Isto acontece depois de Moscovo ter lançado, no início desta semana, um ataque maciço com drones e mísseis contra Kiev, que matou pelo menos 30 pessoas e atingiu mais de 20 locais em toda a cidade.
Forças ucranianas lançaram ataques contra infraestruturas petrolíferas nas imediações da cidade russa de São Petersburgo na noite de sexta-feira, anunciou o presidente Volodymyr Zelenskyy.
Numa publicação na rede social X, Zelenskyy afirmou que a Ucrânia atingiu "infraestruturas portuárias de petróleo que geram receitas para a guerra da Rússia".
"Registaram-se também ataques bem-sucedidos contra Kronstadt, um importante alvo militar. A distância à fronteira estatal da Ucrânia é superior a 850 quilómetros", acrescentou.
Alexander Drozdenko, governador da região russa de Leninegrado, tinha informado anteriormente que "várias dezenas" de drones ucranianos haviam sido intercetados sobre a região, tendo destroços caído sobre o porto de Vysotsk.
As forças russas lançaram, na manhã de sábado, os seus próprios ataques contra a região ucraniana de Poltava, tendo como alvo instalações de produção de gás do grupo Naftogaz, segundo Sergii Koretskyi, diretor executivo da empresa.
"Eclodiu um incêndio no local e as operações na instalação foram suspensas", escreveu Koretskyi no Facebook. "Ainda não é possível avaliar a extensão dos danos".

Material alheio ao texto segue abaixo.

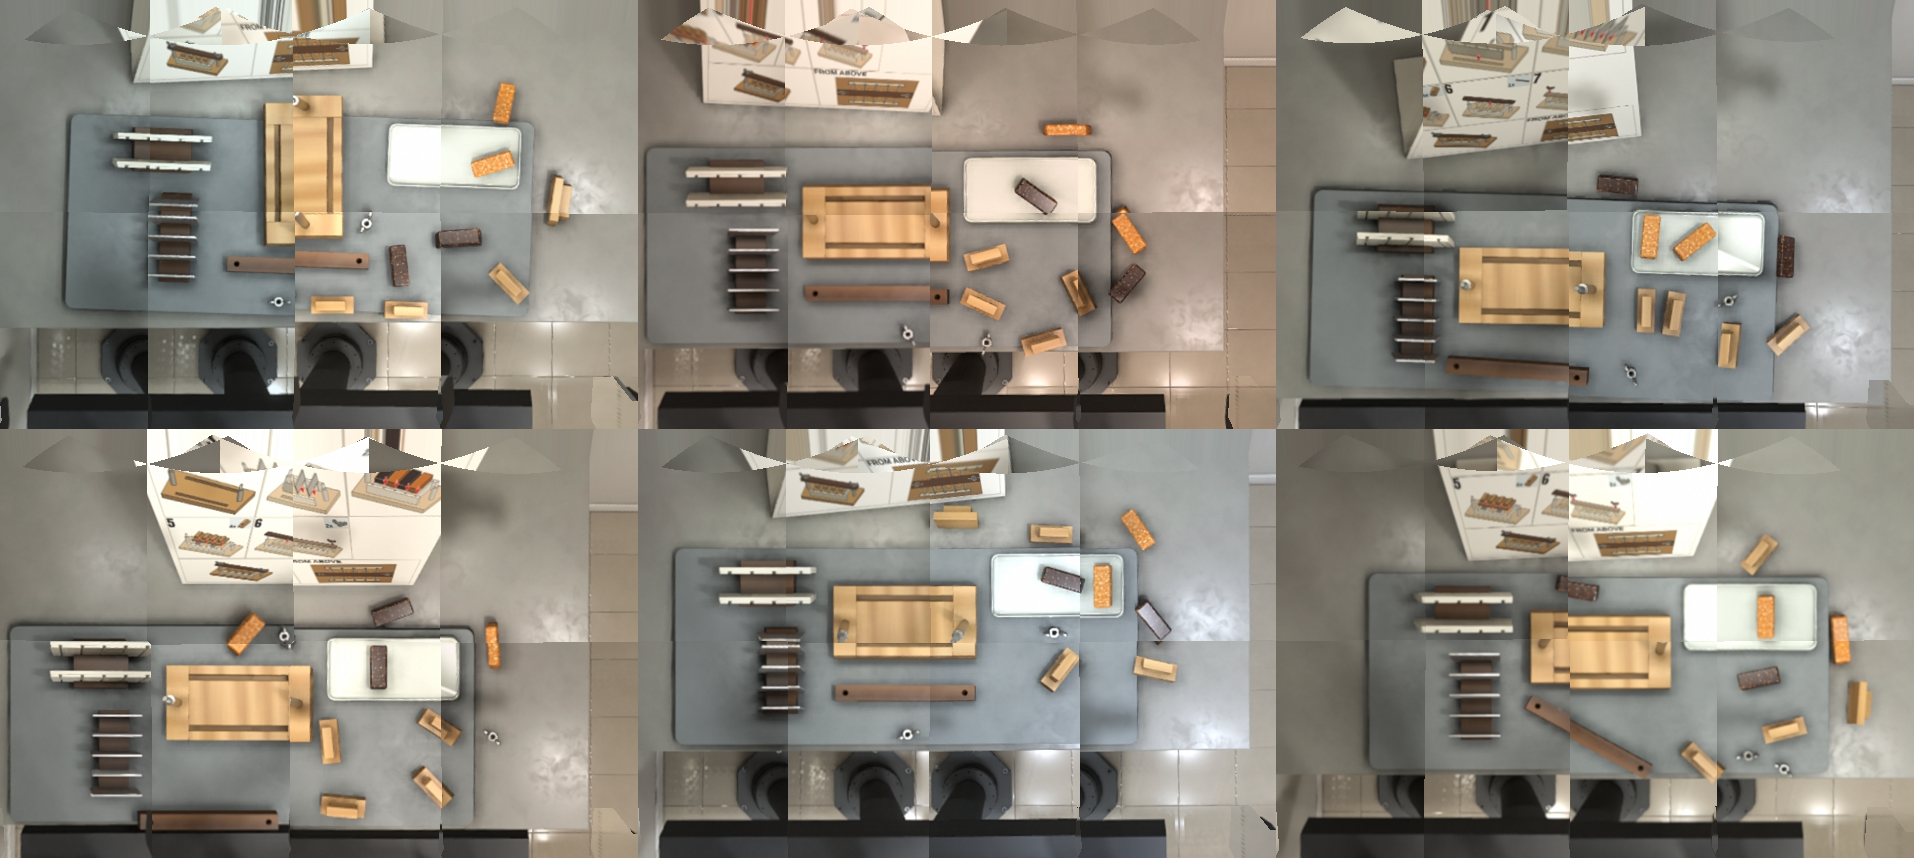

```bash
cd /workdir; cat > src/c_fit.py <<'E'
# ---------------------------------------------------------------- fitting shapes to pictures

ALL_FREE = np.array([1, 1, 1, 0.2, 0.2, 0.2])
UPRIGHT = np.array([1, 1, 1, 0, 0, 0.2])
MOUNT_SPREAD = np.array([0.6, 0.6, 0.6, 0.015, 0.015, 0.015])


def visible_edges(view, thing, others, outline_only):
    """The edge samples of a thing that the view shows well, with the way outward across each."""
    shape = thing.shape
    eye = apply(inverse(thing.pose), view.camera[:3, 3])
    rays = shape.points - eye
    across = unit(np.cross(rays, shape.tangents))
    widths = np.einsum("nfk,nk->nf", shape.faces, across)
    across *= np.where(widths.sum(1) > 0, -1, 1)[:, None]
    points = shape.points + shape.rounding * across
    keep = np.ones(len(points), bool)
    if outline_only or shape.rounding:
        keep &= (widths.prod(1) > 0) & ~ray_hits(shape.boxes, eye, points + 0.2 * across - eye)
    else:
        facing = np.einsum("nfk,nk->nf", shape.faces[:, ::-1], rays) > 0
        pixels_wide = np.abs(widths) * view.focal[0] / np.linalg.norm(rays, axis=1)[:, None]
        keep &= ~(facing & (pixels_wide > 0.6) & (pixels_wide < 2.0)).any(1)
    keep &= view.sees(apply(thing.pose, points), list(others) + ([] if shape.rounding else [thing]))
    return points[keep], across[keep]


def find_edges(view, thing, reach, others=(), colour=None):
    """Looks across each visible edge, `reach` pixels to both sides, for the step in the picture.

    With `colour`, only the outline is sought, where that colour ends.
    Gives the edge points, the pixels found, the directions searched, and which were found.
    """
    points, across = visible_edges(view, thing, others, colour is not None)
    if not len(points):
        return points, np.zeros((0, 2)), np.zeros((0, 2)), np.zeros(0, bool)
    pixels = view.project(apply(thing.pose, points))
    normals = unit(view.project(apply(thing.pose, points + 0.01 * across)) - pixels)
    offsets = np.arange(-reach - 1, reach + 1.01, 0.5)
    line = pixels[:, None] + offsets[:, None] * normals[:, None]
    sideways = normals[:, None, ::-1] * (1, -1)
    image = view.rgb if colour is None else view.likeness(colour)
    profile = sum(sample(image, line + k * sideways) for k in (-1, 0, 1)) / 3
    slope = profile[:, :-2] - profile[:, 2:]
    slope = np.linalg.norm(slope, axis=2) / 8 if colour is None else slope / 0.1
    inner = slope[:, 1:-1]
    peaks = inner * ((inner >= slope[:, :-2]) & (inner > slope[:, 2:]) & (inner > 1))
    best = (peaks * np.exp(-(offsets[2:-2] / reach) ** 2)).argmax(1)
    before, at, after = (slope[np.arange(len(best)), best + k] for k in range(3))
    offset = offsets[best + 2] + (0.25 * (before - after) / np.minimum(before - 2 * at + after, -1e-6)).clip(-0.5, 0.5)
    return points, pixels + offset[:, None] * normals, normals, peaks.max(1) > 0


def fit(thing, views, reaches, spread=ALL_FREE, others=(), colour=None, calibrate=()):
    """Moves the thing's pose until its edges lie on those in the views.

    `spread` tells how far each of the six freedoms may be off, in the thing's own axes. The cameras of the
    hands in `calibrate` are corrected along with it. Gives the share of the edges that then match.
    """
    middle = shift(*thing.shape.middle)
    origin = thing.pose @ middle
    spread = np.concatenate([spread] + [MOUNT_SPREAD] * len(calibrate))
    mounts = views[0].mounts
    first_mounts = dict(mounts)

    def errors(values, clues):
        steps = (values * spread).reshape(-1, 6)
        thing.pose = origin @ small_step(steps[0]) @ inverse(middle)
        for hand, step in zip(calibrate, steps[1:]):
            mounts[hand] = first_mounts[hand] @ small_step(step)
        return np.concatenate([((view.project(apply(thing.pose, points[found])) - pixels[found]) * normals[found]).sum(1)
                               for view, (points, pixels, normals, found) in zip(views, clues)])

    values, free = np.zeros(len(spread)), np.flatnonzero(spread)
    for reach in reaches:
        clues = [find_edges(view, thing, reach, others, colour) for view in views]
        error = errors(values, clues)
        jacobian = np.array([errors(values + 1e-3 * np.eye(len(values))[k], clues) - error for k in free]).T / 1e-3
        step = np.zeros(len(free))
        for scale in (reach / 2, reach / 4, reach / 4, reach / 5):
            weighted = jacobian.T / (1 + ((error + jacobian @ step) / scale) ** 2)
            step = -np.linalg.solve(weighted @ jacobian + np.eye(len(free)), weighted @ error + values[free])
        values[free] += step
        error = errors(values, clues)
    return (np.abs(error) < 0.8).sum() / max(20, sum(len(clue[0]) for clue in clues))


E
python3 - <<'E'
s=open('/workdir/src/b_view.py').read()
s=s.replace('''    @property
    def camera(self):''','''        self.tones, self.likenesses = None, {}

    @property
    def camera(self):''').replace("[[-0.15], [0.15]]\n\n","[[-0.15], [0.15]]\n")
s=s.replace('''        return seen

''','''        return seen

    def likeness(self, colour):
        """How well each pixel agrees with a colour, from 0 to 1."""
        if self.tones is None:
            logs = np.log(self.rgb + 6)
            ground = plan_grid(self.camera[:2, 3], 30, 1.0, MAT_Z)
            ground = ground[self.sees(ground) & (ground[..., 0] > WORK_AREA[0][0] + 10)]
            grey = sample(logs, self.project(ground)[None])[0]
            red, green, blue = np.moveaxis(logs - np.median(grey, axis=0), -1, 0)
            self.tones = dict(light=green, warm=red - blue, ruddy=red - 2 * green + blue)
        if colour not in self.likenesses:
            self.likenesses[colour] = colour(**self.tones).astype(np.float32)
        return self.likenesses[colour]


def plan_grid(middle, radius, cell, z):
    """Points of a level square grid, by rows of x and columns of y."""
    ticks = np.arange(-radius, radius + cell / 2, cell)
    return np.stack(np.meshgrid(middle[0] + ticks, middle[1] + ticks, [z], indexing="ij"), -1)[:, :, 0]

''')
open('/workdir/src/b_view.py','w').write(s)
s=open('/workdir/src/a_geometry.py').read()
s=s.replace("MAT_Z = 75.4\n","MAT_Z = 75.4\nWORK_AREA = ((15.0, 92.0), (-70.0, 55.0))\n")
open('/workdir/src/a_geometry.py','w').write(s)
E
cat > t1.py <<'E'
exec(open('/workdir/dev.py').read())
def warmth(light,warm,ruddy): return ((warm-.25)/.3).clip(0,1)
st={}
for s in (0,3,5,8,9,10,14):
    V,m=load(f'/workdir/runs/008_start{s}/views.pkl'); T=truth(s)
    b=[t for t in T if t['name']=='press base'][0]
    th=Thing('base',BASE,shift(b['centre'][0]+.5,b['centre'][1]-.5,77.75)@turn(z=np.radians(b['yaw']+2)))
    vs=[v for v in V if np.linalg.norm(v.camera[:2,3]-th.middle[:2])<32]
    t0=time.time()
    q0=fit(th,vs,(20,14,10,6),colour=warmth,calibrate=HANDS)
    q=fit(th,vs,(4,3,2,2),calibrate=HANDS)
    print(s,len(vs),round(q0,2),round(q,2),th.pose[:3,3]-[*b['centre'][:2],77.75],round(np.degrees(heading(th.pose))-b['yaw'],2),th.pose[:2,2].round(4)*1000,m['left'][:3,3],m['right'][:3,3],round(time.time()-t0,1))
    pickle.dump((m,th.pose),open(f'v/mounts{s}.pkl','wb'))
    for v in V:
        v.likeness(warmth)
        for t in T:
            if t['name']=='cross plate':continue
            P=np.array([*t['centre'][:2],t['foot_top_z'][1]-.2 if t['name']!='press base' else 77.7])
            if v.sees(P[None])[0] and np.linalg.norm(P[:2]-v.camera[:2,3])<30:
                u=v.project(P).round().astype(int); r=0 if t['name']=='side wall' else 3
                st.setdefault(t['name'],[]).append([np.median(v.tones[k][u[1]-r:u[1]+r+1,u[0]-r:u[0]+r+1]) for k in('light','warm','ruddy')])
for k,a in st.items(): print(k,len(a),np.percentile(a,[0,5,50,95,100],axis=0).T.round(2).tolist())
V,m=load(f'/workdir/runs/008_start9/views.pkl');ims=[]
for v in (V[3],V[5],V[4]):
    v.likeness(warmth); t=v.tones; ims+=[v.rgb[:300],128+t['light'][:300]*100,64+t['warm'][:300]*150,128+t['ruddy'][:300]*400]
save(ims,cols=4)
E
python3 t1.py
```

Os ataques russos atingiram também a cidade de Sumy, onde três pessoas, incluindo uma criança, morreram, segundo o Serviço de Emergência da Ucrânia.
As autoridades indicaram que 27 pessoas ficaram feridas, entre elas sete crianças. Equipas de emergência resgataram cinco pessoas de edifícios danificados.
Na região de Odessa, um ataque russo feriu duas pessoas e incendiou um armazém destinado a produtos alimentares, segundo as autoridades.
Na região de Kherson, ataques russos atingiram as instalações de uma exploração avícola, provocando um grande incêndio num dos edifícios de produção, adiantaram responsáveis locais.
Os ataques ocorrem depois de Moscovo ter lançado, no início da semana, uma vaga maciça de drones e mísseis contra Kiev, que matou pelo menos 30 pessoas e atingiu mais de 20 locais em toda a capital.
O presidente da câmara de Kiev descreveu o ataque como a "ofensiva mais intensa" de Moscovo contra a cidade.
A Força Aérea ucraniana informou que a ofensiva envolveu 570 meios de ataque aéreo, incluindo quatro mísseis Zircon, 24 mísseis balísticos Iskander e 496 drones do tipo Shahed.
Kiev tem visado repetidamente o setor energético russo nos últimos meses, procurando aumentar a pressão sobre o presidente Vladimir Putin e sobre a economia russa.
Os ataques desencadearam uma crise de combustíveis em todo o país, bem como nas zonas ocupadas pela Rússia, com oferta limitada de gasolina.
Ucrânia nega captura de Kostyantynivka
Também no sábado, o porta-voz do exército de Kiev, Andriy Kovalyov, rejeitou afirmações russas de que a praça-forte oriental de Kostyantynivka tinha sido tomada, afirmando que a situação é "difícil", mas que as tropas estão a defender a localidade.
Zelenskyy classificou a alegação russa como uma "mentira", um dia depois do presidente Vladimir Putin ter surgido na televisão em uniforme militar a agradecer às suas forças pela tomada da cidade.
"Os defensores ucranianos continuam a manter as suas posições ao longo das linhas defensivas estabelecidas. A situação permanece difícil, mas está sob controlo das Forças de Defesa da Ucrânia", afirmou Kovalyov.
Reconheceu que as tropas russas tentaram tomar a cidade e conseguiram infiltrar-se nela em pequenos grupos.
"Registaram-se casos de pequenos grupos de infantaria (1–3 militares) que se infiltraram profundamente nas formações de combate das forças ucranianas. Na cidade decorrem operações de contrassabotagem das Forças de Defesa. As forças de ocupação estão a ser detetadas e neutralizadas", acrescentou Kovalyov.
Disse que, na sexta-feira, a Rússia levou a cabo "11 tentativas de assalto", mas que "não conseguiu qualquer avanço".
"O inimigo recorreu à divulgação de desinformação flagrante e de declarações falsas por parte dos seus mais altos responsáveis", afirmou.